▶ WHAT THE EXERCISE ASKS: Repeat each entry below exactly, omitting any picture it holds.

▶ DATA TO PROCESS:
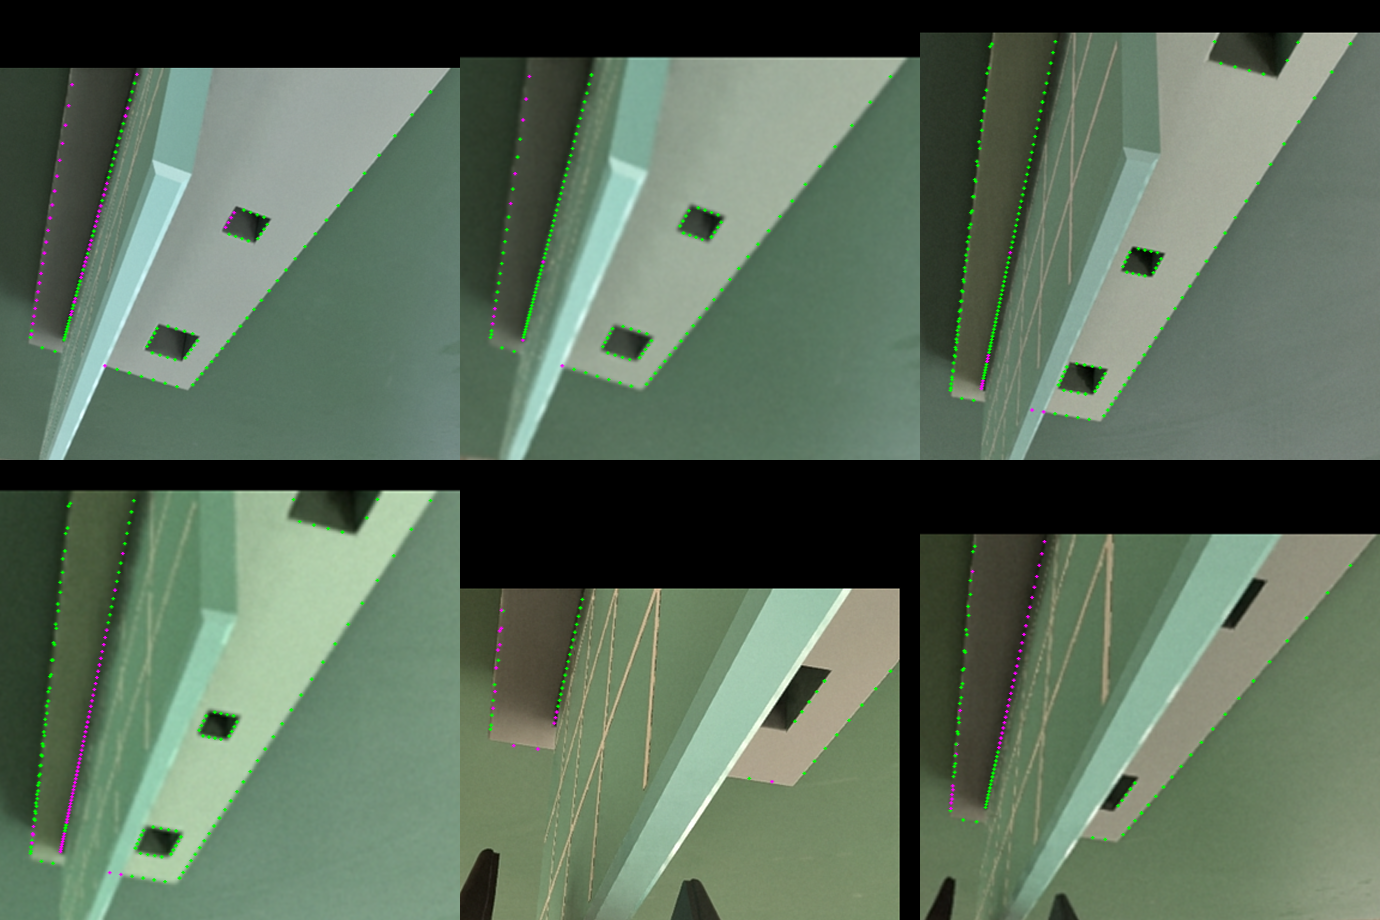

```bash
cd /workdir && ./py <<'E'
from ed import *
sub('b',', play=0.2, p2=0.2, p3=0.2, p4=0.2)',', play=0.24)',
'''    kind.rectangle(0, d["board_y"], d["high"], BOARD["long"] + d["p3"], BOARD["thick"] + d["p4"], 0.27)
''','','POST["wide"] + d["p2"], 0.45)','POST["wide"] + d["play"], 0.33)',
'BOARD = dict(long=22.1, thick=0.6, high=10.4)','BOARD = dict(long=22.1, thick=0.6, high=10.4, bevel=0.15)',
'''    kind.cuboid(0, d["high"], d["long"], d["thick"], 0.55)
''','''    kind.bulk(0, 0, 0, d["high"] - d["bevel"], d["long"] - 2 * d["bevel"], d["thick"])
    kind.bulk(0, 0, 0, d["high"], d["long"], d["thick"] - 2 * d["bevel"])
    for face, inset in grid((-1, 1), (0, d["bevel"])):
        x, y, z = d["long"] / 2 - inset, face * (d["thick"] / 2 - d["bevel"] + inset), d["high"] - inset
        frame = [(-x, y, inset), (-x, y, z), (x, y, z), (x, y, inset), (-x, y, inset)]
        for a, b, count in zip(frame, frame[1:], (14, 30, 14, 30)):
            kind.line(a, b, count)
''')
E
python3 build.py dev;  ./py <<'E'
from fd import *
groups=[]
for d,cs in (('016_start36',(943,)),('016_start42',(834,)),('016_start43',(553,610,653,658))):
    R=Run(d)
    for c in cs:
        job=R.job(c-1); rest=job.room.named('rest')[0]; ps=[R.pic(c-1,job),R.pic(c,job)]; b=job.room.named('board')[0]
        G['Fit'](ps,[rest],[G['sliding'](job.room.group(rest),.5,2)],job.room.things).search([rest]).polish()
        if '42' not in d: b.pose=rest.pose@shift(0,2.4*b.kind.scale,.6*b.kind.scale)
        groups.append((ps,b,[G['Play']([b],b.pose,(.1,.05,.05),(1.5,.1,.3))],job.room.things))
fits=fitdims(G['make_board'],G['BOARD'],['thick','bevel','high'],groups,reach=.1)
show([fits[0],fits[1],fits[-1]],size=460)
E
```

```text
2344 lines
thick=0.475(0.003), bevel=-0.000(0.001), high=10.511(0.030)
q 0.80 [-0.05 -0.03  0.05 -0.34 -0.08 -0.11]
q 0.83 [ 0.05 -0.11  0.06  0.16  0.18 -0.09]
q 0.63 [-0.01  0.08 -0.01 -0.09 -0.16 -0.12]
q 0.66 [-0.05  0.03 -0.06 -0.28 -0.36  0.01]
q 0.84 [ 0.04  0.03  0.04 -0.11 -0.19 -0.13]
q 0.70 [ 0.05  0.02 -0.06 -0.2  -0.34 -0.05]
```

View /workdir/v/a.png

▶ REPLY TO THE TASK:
```bash
cd /workdir && ./py <<'E'
from ed import *
sub('b',', play=0.2, p2=0.2, p3=0.2, p4=0.2)',', play=0.24)',
'''    kind.rectangle(0, d["board_y"], d["high"], BOARD["long"] + d["p3"], BOARD["thick"] + d["p4"], 0.27)
''','','POST["wide"] + d["p2"], 0.45)','POST["wide"] + d["play"], 0.33)',
'BOARD = dict(long=22.1, thick=0.6, high=10.4)','BOARD = dict(long=22.1, thick=0.6, high=10.4, bevel=0.15)',
'''    kind.cuboid(0, d["high"], d["long"], d["thick"], 0.55)
''','''    kind.bulk(0, 0, 0, d["high"] - d["bevel"], d["long"] - 2 * d["bevel"], d["thick"])
    kind.bulk(0, 0, 0, d["high"], d["long"], d["thick"] - 2 * d["bevel"])
    for face, inset in grid((-1, 1), (0, d["bevel"])):
        x, y, z = d["long"] / 2 - inset, face * (d["thick"] / 2 - d["bevel"] + inset), d["high"] - inset
        frame = [(-x, y, inset), (-x, y, z), (x, y, z), (x, y, inset), (-x, y, inset)]
        for a, b, count in zip(frame, frame[1:], (14, 30, 14, 30)):
            kind.line(a, b, count)
''')
E
python3 build.py dev;  ./py <<'E'
from fd import *
groups=[]
for d,cs in (('016_start36',(943,)),('016_start42',(834,)),('016_start43',(553,610,653,658))):
    R=Run(d)
    for c in cs:
        job=R.job(c-1); rest=job.room.named('rest')[0]; ps=[R.pic(c-1,job),R.pic(c,job)]; b=job.room.named('board')[0]
        G['Fit'](ps,[rest],[G['sliding'](job.room.group(rest),.5,2)],job.room.things).search([rest]).polish()
        if '42' not in d: b.pose=rest.pose@shift(0,2.4*b.kind.scale,.6*b.kind.scale)
        groups.append((ps,b,[G['Play']([b],b.pose,(.1,.05,.05),(1.5,.1,.3))],job.room.things))
fits=fitdims(G['make_board'],G['BOARD'],['thick','bevel','high'],groups,reach=.1)
show([fits[0],fits[1],fits[-1]],size=460)
E
```

```text
2344 lines
thick=0.475(0.003), bevel=-0.000(0.001), high=10.511(0.030)
q 0.80 [-0.05 -0.03  0.05 -0.34 -0.08 -0.11]
q 0.83 [ 0.05 -0.11  0.06  0.16  0.18 -0.09]
q 0.63 [-0.01  0.08 -0.01 -0.09 -0.16 -0.12]
q 0.66 [-0.05  0.03 -0.06 -0.28 -0.36  0.01]
q 0.84 [ 0.04  0.03  0.04 -0.11 -0.19 -0.13]
q 0.70 [ 0.05  0.02 -0.06 -0.2  -0.34 -0.05]
```

View /workdir/v/a.png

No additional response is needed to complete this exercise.